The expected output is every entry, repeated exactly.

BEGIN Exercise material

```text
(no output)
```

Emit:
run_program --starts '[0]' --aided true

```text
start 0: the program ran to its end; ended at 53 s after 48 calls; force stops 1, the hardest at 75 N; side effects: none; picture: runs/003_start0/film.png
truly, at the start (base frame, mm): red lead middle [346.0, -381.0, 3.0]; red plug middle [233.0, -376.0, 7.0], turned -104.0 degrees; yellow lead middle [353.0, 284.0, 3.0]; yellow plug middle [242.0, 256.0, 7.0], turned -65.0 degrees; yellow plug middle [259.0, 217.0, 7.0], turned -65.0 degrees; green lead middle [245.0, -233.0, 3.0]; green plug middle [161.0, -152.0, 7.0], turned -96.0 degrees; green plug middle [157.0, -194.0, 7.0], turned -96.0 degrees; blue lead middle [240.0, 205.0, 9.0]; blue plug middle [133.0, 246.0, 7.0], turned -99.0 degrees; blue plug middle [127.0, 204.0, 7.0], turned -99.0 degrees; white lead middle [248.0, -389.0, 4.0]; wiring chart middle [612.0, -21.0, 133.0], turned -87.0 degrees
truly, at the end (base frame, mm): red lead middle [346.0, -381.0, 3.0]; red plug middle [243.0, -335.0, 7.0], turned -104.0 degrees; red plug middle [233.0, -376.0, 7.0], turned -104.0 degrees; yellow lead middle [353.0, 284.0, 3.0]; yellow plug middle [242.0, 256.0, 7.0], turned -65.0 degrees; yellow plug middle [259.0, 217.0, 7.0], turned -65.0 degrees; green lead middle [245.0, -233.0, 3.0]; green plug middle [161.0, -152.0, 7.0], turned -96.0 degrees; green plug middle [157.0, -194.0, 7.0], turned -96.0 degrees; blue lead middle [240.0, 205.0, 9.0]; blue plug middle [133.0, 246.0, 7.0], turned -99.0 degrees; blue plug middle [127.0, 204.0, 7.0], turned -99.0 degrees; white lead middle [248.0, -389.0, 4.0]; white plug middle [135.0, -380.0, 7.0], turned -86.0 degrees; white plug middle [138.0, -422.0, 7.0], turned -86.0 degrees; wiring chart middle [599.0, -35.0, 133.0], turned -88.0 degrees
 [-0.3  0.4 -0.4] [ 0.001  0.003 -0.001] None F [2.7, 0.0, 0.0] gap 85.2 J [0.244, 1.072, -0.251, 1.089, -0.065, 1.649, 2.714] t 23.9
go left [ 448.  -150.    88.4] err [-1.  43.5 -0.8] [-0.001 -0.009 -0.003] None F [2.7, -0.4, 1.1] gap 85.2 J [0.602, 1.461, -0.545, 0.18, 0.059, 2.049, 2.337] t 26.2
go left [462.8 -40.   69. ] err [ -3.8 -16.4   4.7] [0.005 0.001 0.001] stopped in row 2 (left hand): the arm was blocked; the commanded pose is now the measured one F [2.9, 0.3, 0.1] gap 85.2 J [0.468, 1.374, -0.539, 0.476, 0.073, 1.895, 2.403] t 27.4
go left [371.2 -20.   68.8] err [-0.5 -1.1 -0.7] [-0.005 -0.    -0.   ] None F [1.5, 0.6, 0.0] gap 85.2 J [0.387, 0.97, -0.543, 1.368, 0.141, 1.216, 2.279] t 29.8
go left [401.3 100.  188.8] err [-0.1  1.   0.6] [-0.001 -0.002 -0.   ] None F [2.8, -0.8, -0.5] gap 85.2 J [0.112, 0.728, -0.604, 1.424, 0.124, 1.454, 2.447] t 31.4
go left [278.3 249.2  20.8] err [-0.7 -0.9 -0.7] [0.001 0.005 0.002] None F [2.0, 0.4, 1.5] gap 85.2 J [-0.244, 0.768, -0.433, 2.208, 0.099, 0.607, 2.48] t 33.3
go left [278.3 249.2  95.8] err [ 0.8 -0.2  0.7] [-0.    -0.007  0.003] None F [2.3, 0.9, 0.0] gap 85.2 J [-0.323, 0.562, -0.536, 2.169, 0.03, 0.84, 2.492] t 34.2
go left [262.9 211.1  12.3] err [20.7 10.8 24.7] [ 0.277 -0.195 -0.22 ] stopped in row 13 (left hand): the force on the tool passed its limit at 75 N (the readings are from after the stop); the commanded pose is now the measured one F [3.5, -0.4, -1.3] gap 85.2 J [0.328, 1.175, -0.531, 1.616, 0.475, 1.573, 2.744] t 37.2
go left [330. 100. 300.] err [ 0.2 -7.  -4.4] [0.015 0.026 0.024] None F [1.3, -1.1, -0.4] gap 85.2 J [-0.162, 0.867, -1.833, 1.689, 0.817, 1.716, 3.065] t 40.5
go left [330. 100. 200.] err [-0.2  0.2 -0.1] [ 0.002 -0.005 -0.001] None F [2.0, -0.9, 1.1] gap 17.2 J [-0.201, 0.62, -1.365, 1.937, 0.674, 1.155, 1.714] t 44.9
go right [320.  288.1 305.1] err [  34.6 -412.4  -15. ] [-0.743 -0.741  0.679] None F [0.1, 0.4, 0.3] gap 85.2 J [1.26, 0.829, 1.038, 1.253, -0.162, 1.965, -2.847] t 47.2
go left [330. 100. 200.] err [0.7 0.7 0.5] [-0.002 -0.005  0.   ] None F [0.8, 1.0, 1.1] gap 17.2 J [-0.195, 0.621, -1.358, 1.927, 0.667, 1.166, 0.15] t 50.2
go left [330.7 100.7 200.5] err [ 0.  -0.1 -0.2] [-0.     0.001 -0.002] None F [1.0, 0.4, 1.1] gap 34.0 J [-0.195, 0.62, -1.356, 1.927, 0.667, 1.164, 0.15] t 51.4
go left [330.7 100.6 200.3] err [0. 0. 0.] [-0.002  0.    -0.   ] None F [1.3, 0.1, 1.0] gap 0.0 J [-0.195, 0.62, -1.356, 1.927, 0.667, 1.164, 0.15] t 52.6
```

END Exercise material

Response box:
```text
(no output)
```

Emit:
run_program --starts '[0]' --aided true

```text
start 0: the program ran to its end; ended at 53 s after 48 calls; force stops 1, the hardest at 75 N; side effects: none; picture: runs/003_start0/film.png
truly, at the start (base frame, mm): red lead middle [346.0, -381.0, 3.0]; red plug middle [233.0, -376.0, 7.0], turned -104.0 degrees; yellow lead middle [353.0, 284.0, 3.0]; yellow plug middle [242.0, 256.0, 7.0], turned -65.0 degrees; yellow plug middle [259.0, 217.0, 7.0], turned -65.0 degrees; green lead middle [245.0, -233.0, 3.0]; green plug middle [161.0, -152.0, 7.0], turned -96.0 degrees; green plug middle [157.0, -194.0, 7.0], turned -96.0 degrees; blue lead middle [240.0, 205.0, 9.0]; blue plug middle [133.0, 246.0, 7.0], turned -99.0 degrees; blue plug middle [127.0, 204.0, 7.0], turned -99.0 degrees; white lead middle [248.0, -389.0, 4.0]; wiring chart middle [612.0, -21.0, 133.0], turned -87.0 degrees
truly, at the end (base frame, mm): red lead middle [346.0, -381.0, 3.0]; red plug middle [243.0, -335.0, 7.0], turned -104.0 degrees; red plug middle [233.0, -376.0, 7.0], turned -104.0 degrees; yellow lead middle [353.0, 284.0, 3.0]; yellow plug middle [242.0, 256.0, 7.0], turned -65.0 degrees; yellow plug middle [259.0, 217.0, 7.0], turned -65.0 degrees; green lead middle [245.0, -233.0, 3.0]; green plug middle [161.0, -152.0, 7.0], turned -96.0 degrees; green plug middle [157.0, -194.0, 7.0], turned -96.0 degrees; blue lead middle [240.0, 205.0, 9.0]; blue plug middle [133.0, 246.0, 7.0], turned -99.0 degrees; blue plug middle [127.0, 204.0, 7.0], turned -99.0 degrees; white lead middle [248.0, -389.0, 4.0]; white plug middle [135.0, -380.0, 7.0], turned -86.0 degrees; white plug middle [138.0, -422.0, 7.0], turned -86.0 degrees; wiring chart middle [599.0, -35.0, 133.0], turned -88.0 degrees
 [-0.3  0.4 -0.4] [ 0.001  0.003 -0.001] None F [2.7, 0.0, 0.0] gap 85.2 J [0.244, 1.072, -0.251, 1.089, -0.065, 1.649, 2.714] t 23.9
go left [ 448.  -150.    88.4] err [-1.  43.5 -0.8] [-0.001 -0.009 -0.003] None F [2.7, -0.4, 1.1] gap 85.2 J [0.602, 1.461, -0.545, 0.18, 0.059, 2.049, 2.337] t 26.2
go left [462.8 -40.   69. ] err [ -3.8 -16.4   4.7] [0.005 0.001 0.001] stopped in row 2 (left hand): the arm was blocked; the commanded pose is now the measured one F [2.9, 0.3, 0.1] gap 85.2 J [0.468, 1.374, -0.539, 0.476, 0.073, 1.895, 2.403] t 27.4
go left [371.2 -20.   68.8] err [-0.5 -1.1 -0.7] [-0.005 -0.    -0.   ] None F [1.5, 0.6, 0.0] gap 85.2 J [0.387, 0.97, -0.543, 1.368, 0.141, 1.216, 2.279] t 29.8
go left [401.3 100.  188.8] err [-0.1  1.   0.6] [-0.001 -0.002 -0.   ] None F [2.8, -0.8, -0.5] gap 85.2 J [0.112, 0.728, -0.604, 1.424, 0.124, 1.454, 2.447] t 31.4
go left [278.3 249.2  20.8] err [-0.7 -0.9 -0.7] [0.001 0.005 0.002] None F [2.0, 0.4, 1.5] gap 85.2 J [-0.244, 0.768, -0.433, 2.208, 0.099, 0.607, 2.48] t 33.3
go left [278.3 249.2  95.8] err [ 0.8 -0.2  0.7] [-0.    -0.007  0.003] None F [2.3, 0.9, 0.0] gap 85.2 J [-0.323, 0.562, -0.536, 2.169, 0.03, 0.84, 2.492] t 34.2
go left [262.9 211.1  12.3] err [20.7 10.8 24.7] [ 0.277 -0.195 -0.22 ] stopped in row 13 (left hand): the force on the tool passed its limit at 75 N (the readings are from after the stop); the commanded pose is now the measured one F [3.5, -0.4, -1.3] gap 85.2 J [0.328, 1.175, -0.531, 1.616, 0.475, 1.573, 2.744] t 37.2
go left [330. 100. 300.] err [ 0.2 -7.  -4.4] [0.015 0.026 0.024] None F [1.3, -1.1, -0.4] gap 85.2 J [-0.162, 0.867, -1.833, 1.689, 0.817, 1.716, 3.065] t 40.5
go left [330. 100. 200.] err [-0.2  0.2 -0.1] [ 0.002 -0.005 -0.001] None F [2.0, -0.9, 1.1] gap 17.2 J [-0.201, 0.62, -1.365, 1.937, 0.674, 1.155, 1.714] t 44.9
go right [320.  288.1 305.1] err [  34.6 -412.4  -15. ] [-0.743 -0.741  0.679] None F [0.1, 0.4, 0.3] gap 85.2 J [1.26, 0.829, 1.038, 1.253, -0.162, 1.965, -2.847] t 47.2
go left [330. 100. 200.] err [0.7 0.7 0.5] [-0.002 -0.005  0.   ] None F [0.8, 1.0, 1.1] gap 17.2 J [-0.195, 0.621, -1.358, 1.927, 0.667, 1.166, 0.15] t 50.2
go left [330.7 100.7 200.5] err [ 0.  -0.1 -0.2] [-0.     0.001 -0.002] None F [1.0, 0.4, 1.1] gap 34.0 J [-0.195, 0.62, -1.356, 1.927, 0.667, 1.164, 0.15] t 51.4
go left [330.7 100.6 200.3] err [0. 0. 0.] [-0.002  0.    -0.   ] None F [1.3, 0.1, 1.0] gap 0.0 J [-0.195, 0.62, -1.356, 1.927, 0.667, 1.164, 0.15] t 52.6
```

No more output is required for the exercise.